Minggu, 04 Oktober 2009
CHRISTMAS: The Story of "Stille Nacht ! Heilige Nacht!"
LEGACY OF A HUMBLE AUSTRIAN PRIEST.
On December 24th, the day before Christmas, in 1818 the young assistant pastor of St. Nicholas Church in the Austrian village of Oberndorf took a twenty minute walk from the church to the nearby village of Arnsdorf to visit his friend Franz Xaver Gruber. Gruber was a verger (lay minister) and the organist at St. Nicholas. He was also the schoolmaster in Arnsdorf.
The young assistant pastor, Joseph Mohr had been assigned to the newly built St. Nicholas Church a year earlier after poor health had forced his superiors to remove him from his post as assistant pastor in the village of Mariapfarr and hospitalize him in Salzburg. Upon being released from the hospital he was assigned to St. Nicholas Church in Oberndorf where he became good friends with Franz Gruber.
Like Gruber, Mohr had studied music. Mohr played the guitar and wrote spiritual poetry in his spare time to relax. The purpose of the December 24th visit to Gruber's home was to ask a favor. In his hand was a poem he had written while ministering in Mariapfarr. Now, he wanted Gruber to put the poem to music so it could be sung at the Christmas Eve Midnight Mass that night.
According to a later written account by Gruber, Mohr requested that Gruber "compose a suitable melody for two solo voices with choir and the accompaniment of one guitar". Gruber wrote the desired melody and at Mass that evening the parishioners heard the beautiful carol that we know as "Silent Night" performed for the first time.
No one knows what inspired Fr. Joseph to write "Stille Nacht! Heilige Nacht!". We also don't know why he requested that the melody be written for guitar other than the fact that Fr.
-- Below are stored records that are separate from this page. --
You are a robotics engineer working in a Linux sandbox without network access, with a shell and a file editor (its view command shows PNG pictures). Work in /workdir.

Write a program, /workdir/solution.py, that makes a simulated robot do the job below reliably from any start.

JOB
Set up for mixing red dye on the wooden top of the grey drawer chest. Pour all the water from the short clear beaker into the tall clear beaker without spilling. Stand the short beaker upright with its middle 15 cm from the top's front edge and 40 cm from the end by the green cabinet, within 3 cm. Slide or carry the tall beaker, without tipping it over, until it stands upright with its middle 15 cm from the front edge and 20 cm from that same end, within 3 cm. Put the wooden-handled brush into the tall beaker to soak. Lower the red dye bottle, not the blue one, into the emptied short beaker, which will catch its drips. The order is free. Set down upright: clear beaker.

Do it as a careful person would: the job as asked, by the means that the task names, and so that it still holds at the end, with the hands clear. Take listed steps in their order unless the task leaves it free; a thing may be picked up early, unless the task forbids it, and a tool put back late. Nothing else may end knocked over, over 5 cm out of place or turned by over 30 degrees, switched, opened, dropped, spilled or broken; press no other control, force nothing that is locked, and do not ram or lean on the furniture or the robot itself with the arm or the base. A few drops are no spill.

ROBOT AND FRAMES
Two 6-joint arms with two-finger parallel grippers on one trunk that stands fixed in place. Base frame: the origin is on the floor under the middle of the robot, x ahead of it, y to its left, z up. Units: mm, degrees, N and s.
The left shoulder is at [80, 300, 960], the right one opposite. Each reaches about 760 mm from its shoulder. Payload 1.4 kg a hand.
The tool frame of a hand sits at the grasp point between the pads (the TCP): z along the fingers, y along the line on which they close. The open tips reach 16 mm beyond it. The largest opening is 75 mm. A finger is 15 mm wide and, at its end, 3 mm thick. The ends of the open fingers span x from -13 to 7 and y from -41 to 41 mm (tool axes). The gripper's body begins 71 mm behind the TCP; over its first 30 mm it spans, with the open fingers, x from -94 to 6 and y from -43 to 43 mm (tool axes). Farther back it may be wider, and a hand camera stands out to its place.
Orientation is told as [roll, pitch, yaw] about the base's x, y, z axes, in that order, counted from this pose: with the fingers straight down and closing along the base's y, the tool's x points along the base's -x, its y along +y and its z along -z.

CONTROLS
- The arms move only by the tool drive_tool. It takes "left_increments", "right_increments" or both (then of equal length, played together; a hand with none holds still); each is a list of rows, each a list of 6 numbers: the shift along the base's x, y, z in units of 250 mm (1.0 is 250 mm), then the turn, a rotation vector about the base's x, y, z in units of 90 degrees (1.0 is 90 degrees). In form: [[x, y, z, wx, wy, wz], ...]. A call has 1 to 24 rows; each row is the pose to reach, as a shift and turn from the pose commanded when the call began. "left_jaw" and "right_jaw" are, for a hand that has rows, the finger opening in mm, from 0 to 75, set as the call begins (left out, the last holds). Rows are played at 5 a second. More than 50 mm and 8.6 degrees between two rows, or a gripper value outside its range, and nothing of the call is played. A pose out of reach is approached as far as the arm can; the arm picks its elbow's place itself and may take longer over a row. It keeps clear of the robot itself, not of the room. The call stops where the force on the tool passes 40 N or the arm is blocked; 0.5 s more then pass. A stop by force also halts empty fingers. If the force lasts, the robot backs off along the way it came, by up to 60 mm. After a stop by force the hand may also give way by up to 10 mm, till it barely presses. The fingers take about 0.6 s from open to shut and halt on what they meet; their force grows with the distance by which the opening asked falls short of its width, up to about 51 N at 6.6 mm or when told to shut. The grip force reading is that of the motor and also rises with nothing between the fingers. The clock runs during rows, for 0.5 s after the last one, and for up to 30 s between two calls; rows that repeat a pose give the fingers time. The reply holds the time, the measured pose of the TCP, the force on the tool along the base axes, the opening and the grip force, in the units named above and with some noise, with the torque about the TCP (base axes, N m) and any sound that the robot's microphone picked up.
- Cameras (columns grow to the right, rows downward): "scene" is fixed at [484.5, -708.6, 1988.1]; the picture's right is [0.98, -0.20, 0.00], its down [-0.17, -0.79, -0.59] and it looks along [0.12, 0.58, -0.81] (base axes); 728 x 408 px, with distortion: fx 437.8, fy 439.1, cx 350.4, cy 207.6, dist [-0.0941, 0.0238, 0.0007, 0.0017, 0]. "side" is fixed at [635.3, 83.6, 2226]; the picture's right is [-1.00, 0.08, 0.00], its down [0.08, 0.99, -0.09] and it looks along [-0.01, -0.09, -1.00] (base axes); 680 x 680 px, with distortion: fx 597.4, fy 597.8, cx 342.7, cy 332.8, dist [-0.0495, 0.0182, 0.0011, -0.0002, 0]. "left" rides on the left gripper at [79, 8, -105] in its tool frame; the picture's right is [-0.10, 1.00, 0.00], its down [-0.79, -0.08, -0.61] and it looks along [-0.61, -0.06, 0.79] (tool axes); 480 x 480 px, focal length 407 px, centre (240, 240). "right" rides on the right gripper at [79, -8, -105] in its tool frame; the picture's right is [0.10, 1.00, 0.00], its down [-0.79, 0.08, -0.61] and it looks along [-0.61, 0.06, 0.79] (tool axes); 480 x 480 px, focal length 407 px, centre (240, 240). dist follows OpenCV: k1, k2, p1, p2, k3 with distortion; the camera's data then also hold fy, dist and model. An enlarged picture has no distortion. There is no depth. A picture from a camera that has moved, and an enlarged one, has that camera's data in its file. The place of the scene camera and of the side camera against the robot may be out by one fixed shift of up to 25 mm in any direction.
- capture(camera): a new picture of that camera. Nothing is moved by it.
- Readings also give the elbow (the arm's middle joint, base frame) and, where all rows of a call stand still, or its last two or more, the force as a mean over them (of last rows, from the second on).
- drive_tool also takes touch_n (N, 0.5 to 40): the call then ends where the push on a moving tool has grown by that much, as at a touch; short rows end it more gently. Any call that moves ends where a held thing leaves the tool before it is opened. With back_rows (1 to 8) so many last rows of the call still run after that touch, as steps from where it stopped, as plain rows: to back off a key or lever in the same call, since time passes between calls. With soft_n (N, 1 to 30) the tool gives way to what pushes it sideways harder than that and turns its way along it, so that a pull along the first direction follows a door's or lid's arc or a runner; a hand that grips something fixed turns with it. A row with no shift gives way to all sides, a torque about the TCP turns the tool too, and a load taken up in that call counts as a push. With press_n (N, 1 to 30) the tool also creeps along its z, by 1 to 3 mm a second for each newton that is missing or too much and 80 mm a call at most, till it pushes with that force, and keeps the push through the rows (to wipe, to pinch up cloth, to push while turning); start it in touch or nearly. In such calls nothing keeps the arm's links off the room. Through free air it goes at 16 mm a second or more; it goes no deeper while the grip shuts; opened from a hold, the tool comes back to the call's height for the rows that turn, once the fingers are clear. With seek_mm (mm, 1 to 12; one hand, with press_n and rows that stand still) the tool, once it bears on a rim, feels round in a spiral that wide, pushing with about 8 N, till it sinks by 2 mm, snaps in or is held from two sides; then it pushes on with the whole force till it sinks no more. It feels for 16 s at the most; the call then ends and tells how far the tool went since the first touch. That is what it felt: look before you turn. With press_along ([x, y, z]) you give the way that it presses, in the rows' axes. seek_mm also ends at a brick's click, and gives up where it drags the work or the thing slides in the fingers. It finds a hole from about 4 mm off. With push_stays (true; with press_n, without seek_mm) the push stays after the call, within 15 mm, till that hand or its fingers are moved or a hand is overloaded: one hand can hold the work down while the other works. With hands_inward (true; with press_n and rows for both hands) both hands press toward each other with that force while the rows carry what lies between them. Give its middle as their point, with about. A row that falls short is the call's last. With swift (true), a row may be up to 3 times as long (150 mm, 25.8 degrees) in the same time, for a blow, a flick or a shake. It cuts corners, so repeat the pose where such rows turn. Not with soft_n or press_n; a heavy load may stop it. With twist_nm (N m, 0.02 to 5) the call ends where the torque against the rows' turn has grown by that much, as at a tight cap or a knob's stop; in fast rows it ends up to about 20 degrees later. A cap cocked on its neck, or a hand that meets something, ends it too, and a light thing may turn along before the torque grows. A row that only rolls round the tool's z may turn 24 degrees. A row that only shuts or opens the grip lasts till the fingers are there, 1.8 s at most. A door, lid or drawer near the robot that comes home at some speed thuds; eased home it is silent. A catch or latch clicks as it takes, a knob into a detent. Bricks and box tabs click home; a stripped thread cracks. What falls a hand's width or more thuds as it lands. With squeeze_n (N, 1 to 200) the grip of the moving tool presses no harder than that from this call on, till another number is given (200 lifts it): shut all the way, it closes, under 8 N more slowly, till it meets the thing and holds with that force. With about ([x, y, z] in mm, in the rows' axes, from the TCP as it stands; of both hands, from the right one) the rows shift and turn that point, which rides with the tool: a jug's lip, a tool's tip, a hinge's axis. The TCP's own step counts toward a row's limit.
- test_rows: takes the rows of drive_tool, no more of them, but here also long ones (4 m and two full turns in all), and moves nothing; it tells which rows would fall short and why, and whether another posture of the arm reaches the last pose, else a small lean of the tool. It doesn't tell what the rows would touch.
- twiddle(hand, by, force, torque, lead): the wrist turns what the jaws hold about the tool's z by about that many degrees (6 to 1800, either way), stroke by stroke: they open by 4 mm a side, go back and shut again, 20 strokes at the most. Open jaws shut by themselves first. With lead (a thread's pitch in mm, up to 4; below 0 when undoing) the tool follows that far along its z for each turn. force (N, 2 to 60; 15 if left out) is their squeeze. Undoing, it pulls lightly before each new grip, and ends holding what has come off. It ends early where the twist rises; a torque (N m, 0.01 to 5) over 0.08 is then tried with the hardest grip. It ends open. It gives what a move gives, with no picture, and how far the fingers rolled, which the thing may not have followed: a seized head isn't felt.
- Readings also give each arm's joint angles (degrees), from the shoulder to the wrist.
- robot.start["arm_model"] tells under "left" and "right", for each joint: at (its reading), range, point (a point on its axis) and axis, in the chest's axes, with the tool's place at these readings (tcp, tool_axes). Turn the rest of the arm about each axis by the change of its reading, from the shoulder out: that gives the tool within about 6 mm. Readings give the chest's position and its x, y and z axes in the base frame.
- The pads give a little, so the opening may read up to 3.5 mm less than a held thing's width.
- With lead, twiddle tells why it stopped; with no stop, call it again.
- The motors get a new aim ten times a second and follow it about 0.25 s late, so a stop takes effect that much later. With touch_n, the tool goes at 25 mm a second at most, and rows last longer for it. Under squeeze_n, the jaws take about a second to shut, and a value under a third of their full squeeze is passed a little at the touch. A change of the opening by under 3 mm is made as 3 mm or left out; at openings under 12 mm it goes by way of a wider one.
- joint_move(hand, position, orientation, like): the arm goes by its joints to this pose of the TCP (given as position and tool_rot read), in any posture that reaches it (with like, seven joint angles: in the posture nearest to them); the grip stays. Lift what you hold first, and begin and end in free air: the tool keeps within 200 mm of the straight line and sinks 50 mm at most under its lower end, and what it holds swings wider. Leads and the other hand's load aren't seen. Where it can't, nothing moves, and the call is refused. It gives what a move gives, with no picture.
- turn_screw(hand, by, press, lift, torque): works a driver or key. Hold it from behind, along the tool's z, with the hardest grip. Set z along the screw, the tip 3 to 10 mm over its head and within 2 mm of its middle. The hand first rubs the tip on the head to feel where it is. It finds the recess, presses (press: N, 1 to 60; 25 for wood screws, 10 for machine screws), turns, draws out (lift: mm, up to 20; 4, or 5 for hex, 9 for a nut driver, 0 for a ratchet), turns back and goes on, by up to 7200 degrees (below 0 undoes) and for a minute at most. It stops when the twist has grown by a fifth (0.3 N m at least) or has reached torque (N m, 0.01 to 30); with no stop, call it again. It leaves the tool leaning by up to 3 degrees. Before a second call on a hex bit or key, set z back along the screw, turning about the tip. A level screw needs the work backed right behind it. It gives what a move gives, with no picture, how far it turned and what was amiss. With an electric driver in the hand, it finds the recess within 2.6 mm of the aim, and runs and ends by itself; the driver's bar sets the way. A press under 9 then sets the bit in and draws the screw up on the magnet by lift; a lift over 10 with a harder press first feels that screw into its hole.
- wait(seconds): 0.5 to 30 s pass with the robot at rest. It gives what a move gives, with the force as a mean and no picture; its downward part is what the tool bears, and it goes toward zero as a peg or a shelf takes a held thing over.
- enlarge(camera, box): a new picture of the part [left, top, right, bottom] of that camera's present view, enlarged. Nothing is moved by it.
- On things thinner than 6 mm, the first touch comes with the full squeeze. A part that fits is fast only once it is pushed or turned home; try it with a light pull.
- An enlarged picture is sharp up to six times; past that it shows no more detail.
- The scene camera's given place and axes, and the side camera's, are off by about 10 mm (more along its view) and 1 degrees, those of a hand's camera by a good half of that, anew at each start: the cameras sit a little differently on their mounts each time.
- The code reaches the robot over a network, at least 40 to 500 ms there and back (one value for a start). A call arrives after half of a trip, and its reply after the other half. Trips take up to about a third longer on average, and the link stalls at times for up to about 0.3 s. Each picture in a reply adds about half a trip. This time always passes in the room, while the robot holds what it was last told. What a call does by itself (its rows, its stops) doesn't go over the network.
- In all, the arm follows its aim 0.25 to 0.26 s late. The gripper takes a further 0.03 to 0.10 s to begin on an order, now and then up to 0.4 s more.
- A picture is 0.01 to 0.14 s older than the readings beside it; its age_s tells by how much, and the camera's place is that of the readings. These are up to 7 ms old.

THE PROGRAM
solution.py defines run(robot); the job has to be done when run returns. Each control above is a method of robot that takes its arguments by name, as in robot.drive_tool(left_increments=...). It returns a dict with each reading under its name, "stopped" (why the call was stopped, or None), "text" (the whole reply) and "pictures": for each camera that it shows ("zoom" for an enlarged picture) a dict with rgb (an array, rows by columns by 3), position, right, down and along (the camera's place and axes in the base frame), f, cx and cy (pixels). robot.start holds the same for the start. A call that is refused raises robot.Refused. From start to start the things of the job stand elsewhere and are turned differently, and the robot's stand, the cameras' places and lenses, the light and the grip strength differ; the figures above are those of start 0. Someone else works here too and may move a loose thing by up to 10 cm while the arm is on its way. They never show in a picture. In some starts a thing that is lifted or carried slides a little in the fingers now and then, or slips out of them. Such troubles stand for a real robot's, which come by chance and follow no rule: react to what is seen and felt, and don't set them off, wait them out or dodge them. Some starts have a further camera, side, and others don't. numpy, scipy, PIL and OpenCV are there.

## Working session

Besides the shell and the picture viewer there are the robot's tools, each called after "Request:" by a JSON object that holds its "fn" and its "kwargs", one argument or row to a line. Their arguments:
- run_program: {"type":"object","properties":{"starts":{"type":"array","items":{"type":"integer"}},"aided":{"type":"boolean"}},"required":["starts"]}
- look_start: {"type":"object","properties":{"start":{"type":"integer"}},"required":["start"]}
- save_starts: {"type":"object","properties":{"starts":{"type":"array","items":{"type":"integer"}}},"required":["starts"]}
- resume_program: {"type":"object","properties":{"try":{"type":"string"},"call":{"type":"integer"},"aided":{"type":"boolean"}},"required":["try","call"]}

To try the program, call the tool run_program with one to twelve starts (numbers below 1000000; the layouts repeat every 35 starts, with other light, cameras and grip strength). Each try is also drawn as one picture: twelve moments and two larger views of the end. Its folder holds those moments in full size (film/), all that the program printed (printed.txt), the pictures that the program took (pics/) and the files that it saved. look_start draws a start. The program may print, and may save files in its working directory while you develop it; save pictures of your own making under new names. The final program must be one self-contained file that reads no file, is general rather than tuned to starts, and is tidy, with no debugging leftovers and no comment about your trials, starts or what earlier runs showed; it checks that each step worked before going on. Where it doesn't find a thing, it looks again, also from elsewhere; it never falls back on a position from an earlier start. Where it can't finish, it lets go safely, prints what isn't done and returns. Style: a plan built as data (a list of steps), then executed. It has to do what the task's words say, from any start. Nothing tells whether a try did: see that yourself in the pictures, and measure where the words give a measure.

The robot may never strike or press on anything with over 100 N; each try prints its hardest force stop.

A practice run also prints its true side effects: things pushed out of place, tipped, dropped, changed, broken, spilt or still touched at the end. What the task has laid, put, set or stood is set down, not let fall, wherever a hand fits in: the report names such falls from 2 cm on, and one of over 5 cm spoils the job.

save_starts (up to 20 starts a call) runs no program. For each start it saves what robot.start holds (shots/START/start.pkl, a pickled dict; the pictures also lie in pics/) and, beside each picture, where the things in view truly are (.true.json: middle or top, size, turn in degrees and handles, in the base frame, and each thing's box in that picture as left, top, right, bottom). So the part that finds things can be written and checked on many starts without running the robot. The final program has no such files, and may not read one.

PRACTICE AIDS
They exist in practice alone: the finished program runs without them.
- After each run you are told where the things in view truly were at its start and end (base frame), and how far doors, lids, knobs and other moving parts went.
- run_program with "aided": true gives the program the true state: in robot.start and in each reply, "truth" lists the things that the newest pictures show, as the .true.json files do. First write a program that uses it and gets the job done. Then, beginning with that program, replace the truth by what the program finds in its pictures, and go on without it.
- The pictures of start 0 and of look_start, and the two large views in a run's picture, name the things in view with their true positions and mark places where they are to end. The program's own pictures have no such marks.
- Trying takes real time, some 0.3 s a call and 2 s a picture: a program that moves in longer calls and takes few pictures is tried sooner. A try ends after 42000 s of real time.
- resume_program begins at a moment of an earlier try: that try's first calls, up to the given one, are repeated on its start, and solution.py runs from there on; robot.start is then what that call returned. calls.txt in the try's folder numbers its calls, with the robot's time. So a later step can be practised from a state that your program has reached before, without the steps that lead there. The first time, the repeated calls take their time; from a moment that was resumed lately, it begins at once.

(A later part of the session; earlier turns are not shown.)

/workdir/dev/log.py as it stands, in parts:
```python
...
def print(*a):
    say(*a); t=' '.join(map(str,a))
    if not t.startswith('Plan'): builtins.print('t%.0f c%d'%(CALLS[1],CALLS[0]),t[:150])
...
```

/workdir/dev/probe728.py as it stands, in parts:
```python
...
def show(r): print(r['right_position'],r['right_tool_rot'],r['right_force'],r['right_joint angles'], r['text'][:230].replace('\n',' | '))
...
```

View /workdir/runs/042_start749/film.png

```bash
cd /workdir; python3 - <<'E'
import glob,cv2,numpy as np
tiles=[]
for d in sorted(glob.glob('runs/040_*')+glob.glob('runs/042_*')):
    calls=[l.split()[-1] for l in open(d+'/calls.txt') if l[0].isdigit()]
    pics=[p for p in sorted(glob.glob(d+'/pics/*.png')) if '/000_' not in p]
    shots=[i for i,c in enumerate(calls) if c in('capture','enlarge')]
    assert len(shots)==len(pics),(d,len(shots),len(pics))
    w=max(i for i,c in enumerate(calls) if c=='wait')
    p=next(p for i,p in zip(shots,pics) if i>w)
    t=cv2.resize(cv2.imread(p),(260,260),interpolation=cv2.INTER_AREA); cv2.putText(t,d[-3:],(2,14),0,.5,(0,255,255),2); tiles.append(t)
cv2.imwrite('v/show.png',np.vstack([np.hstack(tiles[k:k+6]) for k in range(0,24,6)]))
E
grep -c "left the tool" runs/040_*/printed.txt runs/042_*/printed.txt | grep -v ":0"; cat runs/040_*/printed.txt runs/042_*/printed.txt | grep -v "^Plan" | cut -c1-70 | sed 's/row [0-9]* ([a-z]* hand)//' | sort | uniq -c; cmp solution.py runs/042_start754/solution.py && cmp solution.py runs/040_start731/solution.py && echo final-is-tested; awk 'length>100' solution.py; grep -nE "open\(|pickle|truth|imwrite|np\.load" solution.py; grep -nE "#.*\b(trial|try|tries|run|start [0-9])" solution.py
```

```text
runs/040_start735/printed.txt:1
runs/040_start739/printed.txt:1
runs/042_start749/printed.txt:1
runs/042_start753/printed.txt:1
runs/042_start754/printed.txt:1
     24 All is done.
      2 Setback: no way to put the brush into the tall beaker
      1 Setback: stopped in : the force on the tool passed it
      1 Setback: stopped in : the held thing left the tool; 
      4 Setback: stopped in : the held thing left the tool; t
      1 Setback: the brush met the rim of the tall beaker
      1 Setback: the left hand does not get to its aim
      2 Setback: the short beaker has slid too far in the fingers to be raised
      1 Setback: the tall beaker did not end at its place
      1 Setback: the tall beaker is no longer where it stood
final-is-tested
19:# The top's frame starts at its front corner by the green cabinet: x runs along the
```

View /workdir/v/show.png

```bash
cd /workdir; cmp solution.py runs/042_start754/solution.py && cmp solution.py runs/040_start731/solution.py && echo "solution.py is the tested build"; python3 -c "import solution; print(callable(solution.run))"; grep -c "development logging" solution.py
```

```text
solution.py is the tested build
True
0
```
Joseph enjoyed playing the guitar. The story about Fr. Joseph having written the carol and performing it with his guitar because the church organ was broken (some versions had the cause as mice having chewed through the bellows making the organ inoperable) has been proved to be nothing more than a fictional embellishment by later day romantics.
Fr. Joseph Mohr was transferred from St. Nicholas parish in Oberndorf a year latter. He served in a number of different parishes and in 1838 was appointed pastor in the Alpine village of Wagrain where he served until his death on December 4, 1848. He was buried in the churchyard in Wagrain.
Throughout his life Fr. Mohr remained a humble priest. He always described his collaboration with Franz Gruber to produce "Silent Night" that December 24th as one of the best times in his life and always gave credit to Franz Gruber saying, "The two of us did something for the Holy Night. I transcribed the words and Franz Gruber the melodie,"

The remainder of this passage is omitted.